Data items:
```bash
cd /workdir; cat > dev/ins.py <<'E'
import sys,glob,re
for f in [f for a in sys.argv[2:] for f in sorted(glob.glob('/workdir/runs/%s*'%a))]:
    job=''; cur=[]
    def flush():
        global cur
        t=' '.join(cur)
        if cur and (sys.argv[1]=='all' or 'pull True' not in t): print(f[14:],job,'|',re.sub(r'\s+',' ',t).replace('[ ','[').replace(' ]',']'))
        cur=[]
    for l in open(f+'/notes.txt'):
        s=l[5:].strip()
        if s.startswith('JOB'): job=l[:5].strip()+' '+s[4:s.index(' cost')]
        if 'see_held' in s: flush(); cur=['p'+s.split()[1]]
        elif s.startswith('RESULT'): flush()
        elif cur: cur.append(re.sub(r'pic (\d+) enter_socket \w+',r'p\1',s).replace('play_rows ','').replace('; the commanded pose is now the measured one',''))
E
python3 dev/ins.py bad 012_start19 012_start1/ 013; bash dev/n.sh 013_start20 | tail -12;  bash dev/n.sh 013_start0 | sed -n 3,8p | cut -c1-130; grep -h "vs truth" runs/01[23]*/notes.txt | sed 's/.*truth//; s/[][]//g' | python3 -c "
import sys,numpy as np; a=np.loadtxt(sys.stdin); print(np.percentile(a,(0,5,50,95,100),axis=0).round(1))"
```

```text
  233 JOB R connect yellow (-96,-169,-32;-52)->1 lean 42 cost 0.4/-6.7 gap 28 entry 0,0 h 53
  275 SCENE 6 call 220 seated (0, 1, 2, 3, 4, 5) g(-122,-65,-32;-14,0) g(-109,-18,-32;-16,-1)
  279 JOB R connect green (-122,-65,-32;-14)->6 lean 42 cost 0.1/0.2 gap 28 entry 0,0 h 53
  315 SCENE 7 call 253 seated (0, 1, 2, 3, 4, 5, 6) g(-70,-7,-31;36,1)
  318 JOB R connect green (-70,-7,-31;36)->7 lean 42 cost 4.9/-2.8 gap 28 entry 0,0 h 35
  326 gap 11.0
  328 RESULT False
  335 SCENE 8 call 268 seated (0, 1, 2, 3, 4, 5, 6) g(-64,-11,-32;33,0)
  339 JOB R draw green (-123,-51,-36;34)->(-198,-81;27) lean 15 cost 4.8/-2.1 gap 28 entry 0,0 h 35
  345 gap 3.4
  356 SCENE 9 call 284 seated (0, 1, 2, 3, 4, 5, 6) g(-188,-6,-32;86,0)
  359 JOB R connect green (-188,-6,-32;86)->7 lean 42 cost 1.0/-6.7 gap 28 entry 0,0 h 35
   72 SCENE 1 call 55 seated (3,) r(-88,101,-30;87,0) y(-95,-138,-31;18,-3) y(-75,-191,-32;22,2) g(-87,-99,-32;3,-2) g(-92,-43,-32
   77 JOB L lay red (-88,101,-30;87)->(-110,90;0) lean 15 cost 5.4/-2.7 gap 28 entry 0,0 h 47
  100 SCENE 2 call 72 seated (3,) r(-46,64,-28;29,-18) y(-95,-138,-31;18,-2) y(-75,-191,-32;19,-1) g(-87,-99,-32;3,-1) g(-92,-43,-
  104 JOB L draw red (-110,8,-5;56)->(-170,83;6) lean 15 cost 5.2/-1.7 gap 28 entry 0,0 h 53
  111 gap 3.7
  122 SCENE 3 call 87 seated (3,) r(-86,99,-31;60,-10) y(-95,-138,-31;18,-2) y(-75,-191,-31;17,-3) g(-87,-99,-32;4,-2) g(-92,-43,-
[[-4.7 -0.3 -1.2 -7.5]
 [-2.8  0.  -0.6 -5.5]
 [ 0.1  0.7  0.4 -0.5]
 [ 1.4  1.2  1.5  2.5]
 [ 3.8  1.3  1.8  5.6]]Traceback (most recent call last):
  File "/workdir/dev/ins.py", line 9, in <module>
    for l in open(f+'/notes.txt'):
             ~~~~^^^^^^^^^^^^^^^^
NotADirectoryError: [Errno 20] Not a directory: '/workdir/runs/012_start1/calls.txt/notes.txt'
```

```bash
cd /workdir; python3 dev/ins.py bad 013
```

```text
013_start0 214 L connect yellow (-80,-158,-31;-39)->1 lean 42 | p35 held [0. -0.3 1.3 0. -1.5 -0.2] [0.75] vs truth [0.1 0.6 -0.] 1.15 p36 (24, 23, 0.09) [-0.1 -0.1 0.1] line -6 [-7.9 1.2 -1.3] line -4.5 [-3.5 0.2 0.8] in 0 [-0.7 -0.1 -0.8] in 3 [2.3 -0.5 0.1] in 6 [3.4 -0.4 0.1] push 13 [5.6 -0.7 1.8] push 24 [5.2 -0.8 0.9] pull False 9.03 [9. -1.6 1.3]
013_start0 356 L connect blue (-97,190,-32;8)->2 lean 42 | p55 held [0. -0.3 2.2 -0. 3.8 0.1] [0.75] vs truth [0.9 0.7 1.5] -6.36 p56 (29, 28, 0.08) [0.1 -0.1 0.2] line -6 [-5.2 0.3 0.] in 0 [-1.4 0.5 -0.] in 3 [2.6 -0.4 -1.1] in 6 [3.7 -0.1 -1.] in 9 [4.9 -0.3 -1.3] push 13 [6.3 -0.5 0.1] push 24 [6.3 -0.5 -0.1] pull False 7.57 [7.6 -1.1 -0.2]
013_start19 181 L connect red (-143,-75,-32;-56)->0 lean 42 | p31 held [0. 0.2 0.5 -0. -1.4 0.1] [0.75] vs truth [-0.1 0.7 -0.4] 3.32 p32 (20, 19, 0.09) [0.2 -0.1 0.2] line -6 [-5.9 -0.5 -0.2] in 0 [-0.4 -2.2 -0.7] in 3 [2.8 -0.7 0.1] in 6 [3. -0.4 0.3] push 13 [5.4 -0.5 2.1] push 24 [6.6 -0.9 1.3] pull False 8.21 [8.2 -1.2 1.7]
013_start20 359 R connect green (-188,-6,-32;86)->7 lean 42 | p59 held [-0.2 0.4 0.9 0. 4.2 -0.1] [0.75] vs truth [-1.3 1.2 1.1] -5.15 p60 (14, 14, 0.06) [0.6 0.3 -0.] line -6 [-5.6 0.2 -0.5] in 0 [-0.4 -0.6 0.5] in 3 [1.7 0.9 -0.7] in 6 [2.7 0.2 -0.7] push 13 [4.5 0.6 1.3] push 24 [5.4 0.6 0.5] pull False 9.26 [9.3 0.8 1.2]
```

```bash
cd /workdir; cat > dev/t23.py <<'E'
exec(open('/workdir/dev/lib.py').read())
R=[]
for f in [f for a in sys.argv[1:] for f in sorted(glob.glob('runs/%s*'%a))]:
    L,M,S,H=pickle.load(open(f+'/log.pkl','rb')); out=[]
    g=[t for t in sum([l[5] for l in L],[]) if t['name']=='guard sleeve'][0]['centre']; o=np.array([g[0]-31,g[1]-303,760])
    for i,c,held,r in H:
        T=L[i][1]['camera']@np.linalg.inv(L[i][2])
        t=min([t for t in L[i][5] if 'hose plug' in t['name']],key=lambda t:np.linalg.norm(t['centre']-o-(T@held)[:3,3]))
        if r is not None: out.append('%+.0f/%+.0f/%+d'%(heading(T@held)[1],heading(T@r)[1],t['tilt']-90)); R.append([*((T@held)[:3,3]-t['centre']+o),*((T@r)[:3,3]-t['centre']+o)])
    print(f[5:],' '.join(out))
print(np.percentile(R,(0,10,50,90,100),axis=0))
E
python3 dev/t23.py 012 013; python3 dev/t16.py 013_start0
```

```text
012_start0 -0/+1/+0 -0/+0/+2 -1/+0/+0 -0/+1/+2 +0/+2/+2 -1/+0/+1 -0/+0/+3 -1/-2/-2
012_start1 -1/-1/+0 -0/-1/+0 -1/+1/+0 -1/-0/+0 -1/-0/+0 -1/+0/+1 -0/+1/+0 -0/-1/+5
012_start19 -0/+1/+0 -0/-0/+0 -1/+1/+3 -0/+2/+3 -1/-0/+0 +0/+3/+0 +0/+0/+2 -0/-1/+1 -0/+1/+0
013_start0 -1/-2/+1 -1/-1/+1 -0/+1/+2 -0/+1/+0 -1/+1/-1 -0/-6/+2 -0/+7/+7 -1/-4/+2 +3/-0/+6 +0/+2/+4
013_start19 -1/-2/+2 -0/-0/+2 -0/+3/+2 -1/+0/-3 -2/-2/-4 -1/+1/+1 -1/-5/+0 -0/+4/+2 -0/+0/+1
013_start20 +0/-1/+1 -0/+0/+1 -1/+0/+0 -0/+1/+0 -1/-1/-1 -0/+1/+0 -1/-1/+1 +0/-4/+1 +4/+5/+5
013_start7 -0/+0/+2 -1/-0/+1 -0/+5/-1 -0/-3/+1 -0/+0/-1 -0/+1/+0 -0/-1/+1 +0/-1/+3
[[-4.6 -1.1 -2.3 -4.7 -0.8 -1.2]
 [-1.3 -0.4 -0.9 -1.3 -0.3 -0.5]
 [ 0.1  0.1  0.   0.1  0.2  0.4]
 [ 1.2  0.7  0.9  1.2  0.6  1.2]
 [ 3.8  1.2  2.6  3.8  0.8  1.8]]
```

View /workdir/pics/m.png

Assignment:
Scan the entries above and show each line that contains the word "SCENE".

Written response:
  275 SCENE 6 call 220 seated (0, 1, 2, 3, 4, 5) g(-122,-65,-32;-14,0) g(-109,-18,-32;-16,-1)
  315 SCENE 7 call 253 seated (0, 1, 2, 3, 4, 5, 6) g(-70,-7,-31;36,1)
  335 SCENE 8 call 268 seated (0, 1, 2, 3, 4, 5, 6) g(-64,-11,-32;33,0)
  356 SCENE 9 call 284 seated (0, 1, 2, 3, 4, 5, 6) g(-188,-6,-32;86,0)
   72 SCENE 1 call 55 seated (3,) r(-88,101,-30;87,0) y(-95,-138,-31;18,-3) y(-75,-191,-32;22,2) g(-87,-99,-32;3,-2) g(-92,-43,-32
  100 SCENE 2 call 72 seated (3,) r(-46,64,-28;29,-18) y(-95,-138,-31;18,-2) y(-75,-191,-32;19,-1) g(-87,-99,-32;3,-1) g(-92,-43,-
  122 SCENE 3 call 87 seated (3,) r(-86,99,-31;60,-10) y(-95,-138,-31;18,-2) y(-75,-191,-31;17,-3) g(-87,-99,-32;4,-2) g(-92,-43,-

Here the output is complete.